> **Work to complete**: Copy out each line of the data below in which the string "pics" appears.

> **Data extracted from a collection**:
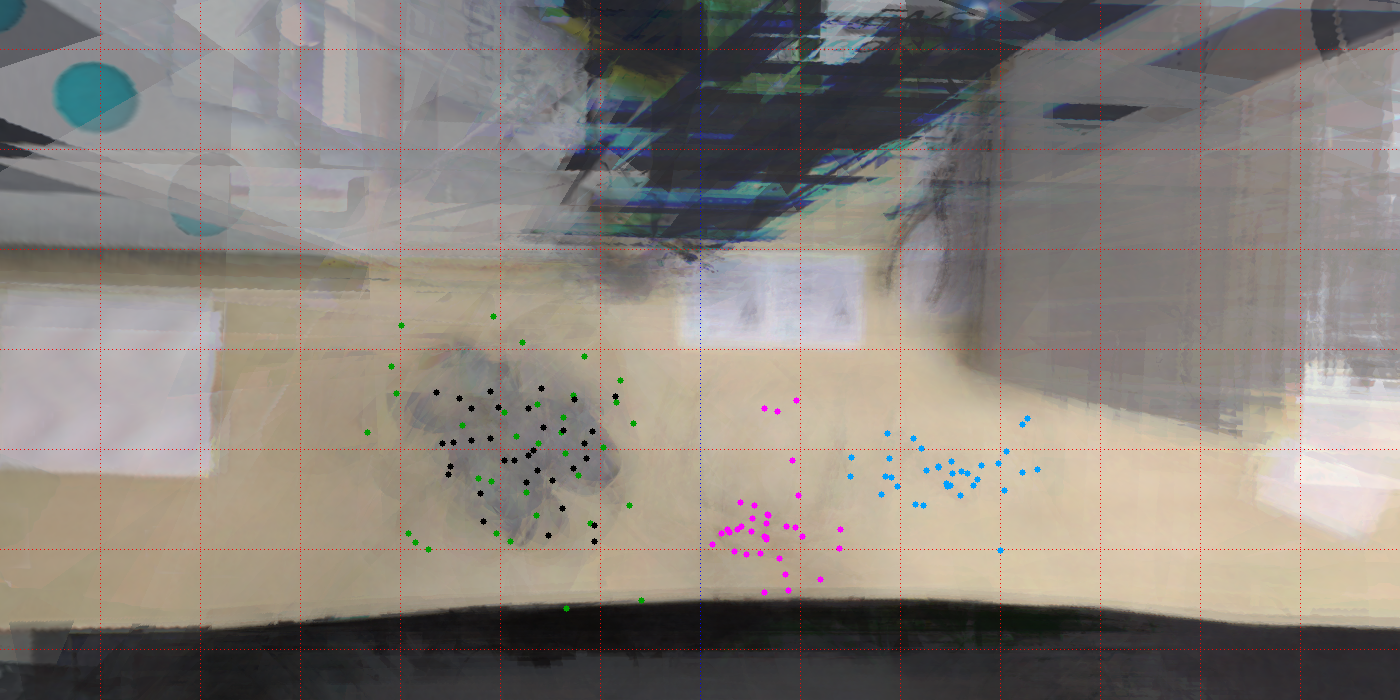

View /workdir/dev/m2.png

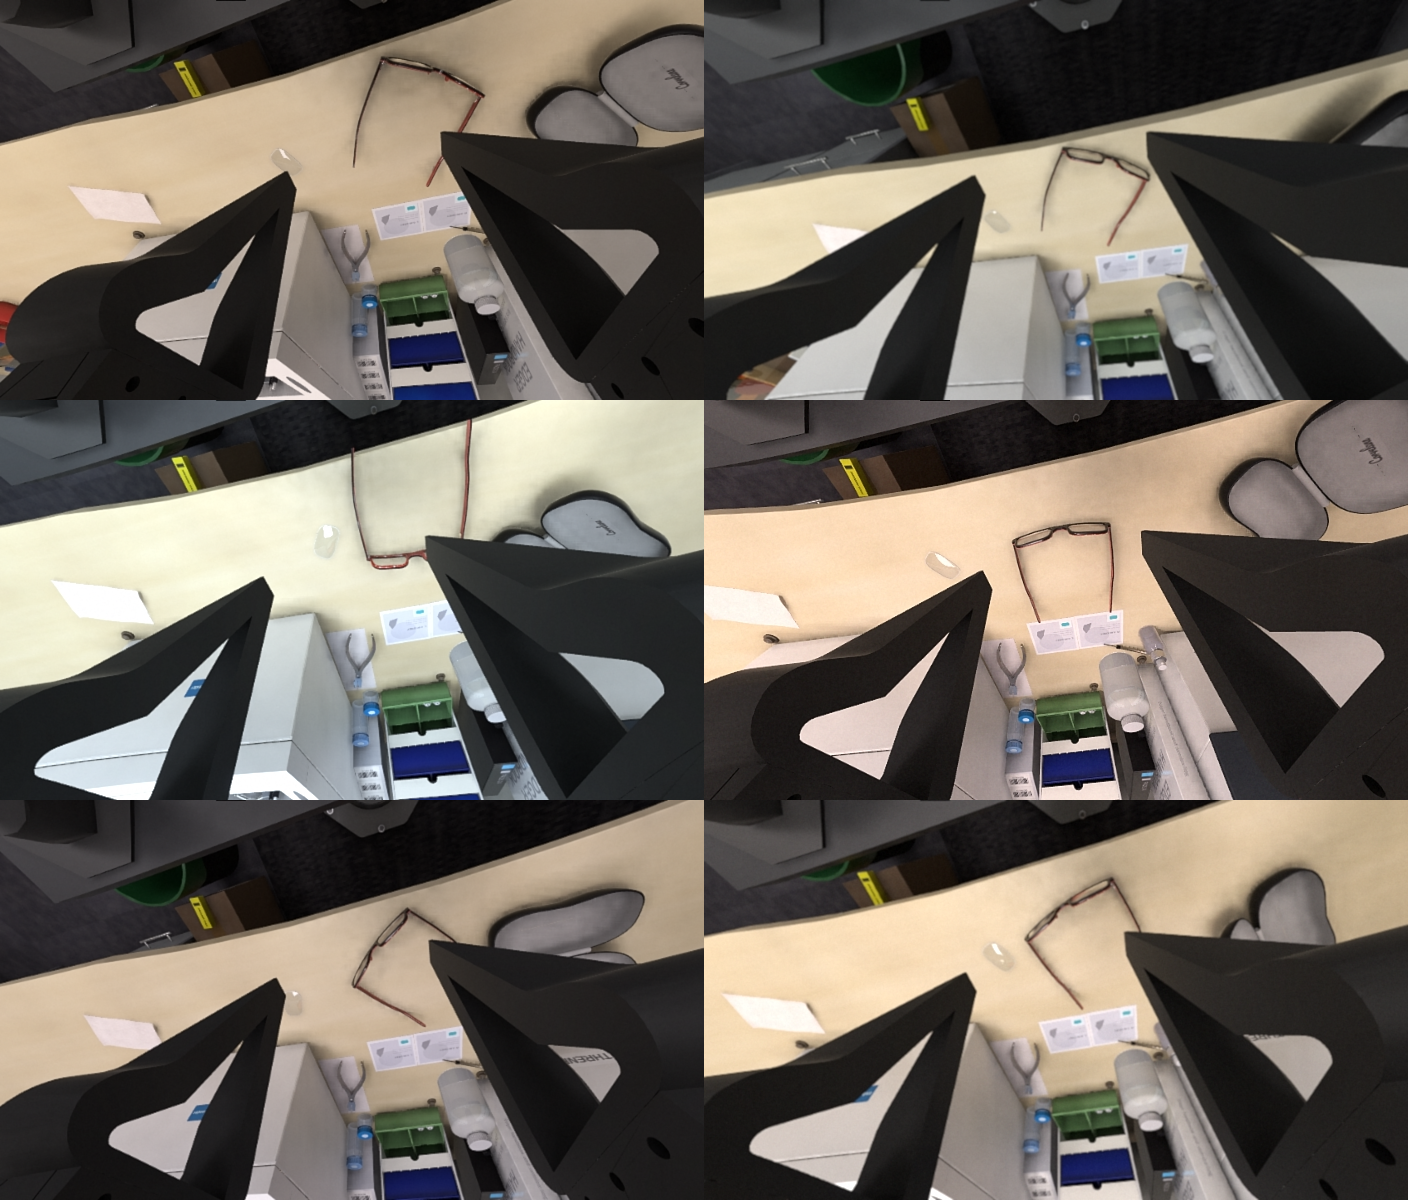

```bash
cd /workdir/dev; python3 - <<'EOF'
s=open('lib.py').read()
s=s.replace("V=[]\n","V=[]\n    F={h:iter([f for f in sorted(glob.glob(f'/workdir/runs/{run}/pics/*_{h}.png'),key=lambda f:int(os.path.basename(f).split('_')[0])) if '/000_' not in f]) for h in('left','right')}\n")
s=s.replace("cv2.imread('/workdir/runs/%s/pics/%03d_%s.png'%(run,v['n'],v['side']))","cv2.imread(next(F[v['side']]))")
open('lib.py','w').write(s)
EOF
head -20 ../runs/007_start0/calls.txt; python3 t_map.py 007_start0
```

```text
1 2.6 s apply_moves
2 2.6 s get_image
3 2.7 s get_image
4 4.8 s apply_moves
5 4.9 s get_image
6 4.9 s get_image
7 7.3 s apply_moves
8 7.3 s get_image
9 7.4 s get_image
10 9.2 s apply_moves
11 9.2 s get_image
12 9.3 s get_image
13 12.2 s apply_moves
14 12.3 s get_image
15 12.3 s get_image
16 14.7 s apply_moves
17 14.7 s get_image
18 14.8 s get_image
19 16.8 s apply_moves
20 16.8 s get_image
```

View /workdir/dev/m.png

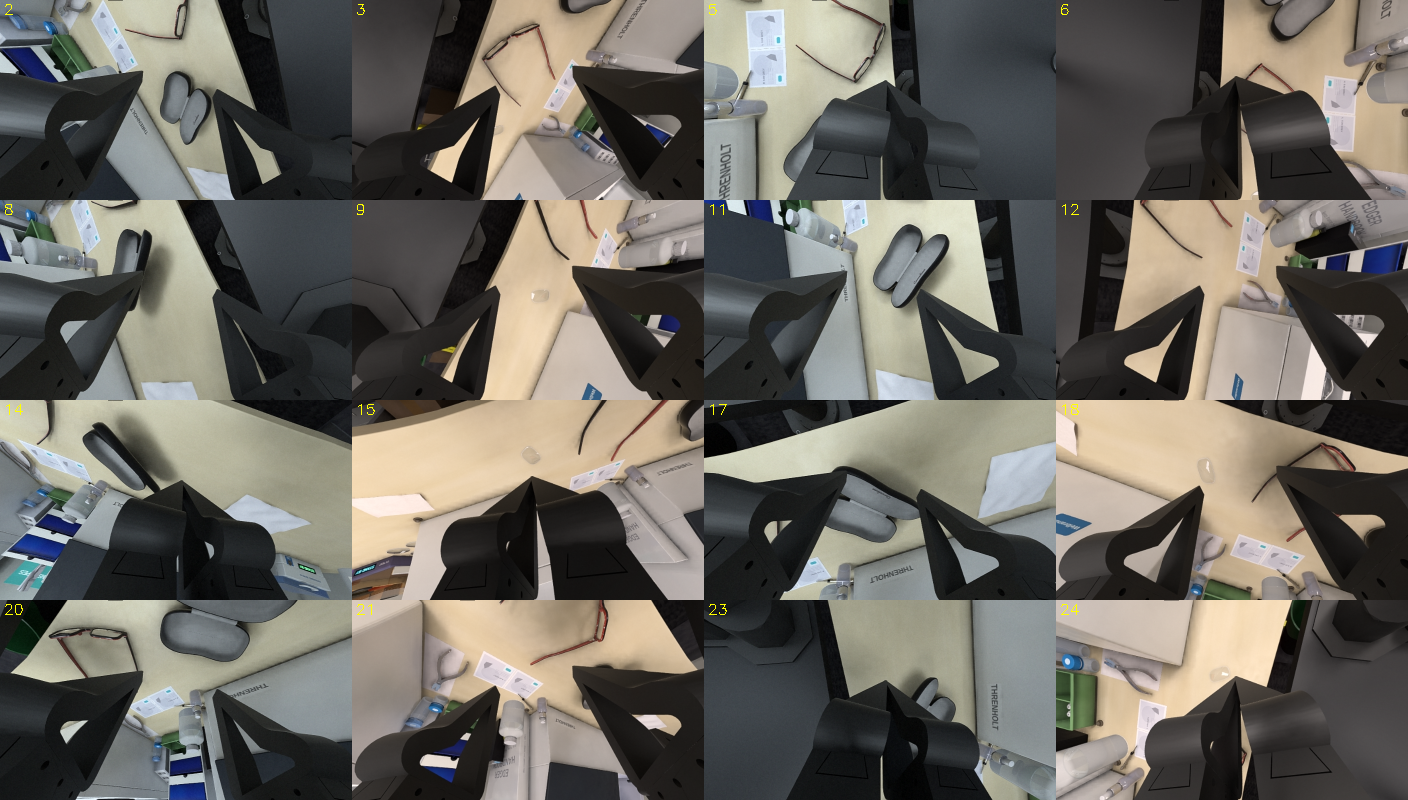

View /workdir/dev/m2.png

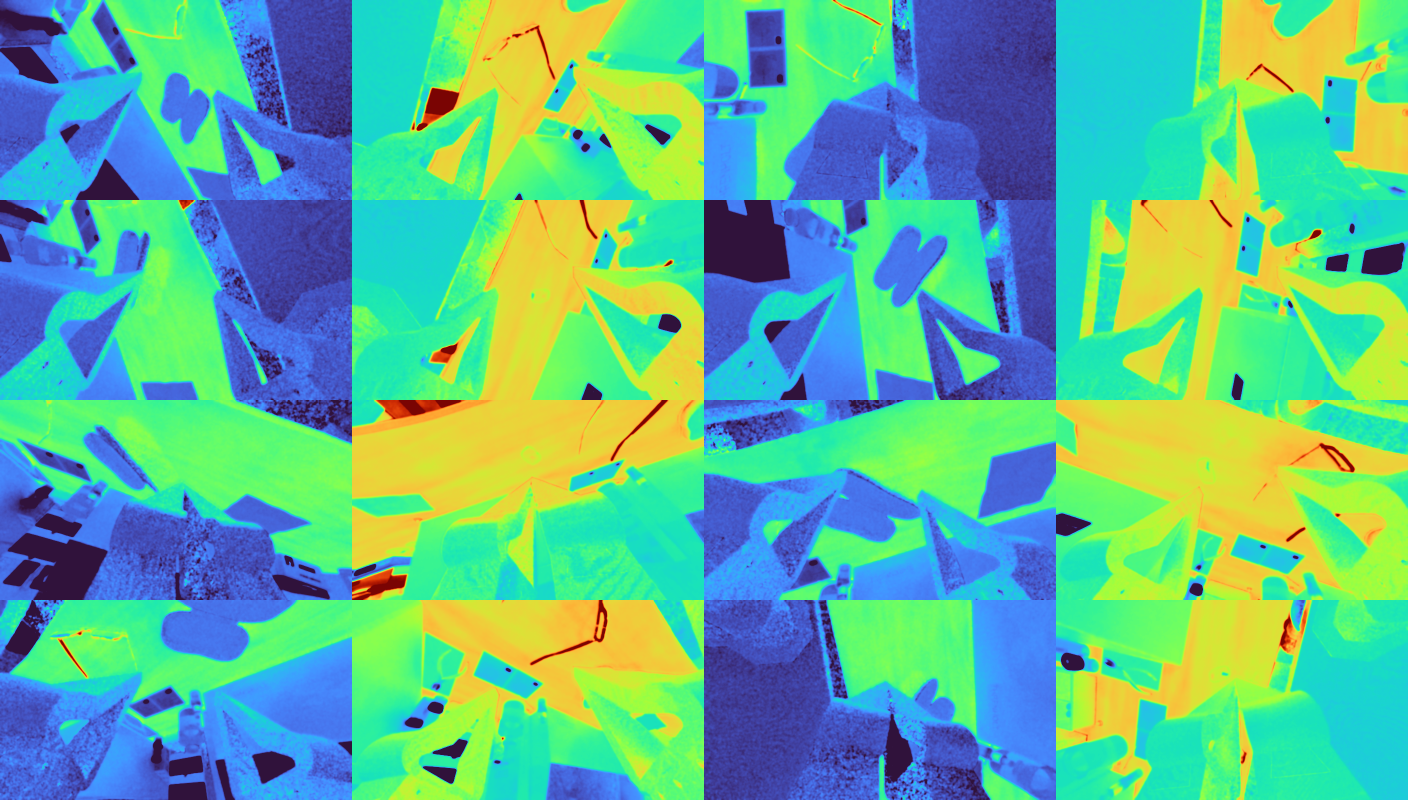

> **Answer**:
s=s.replace("V=[]\n","V=[]\n    F={h:iter([f for f in sorted(glob.glob(f'/workdir/runs/{run}/pics/*_{h}.png'),key=lambda f:int(os.path.basename(f).split('_')[0])) if '/000_' not in f]) for h in('left','right')}\n")
s=s.replace("cv2.imread('/workdir/runs/%s/pics/%03d_%s.png'%(run,v['n'],v['side']))","cv2.imread(next(F[v['side']]))")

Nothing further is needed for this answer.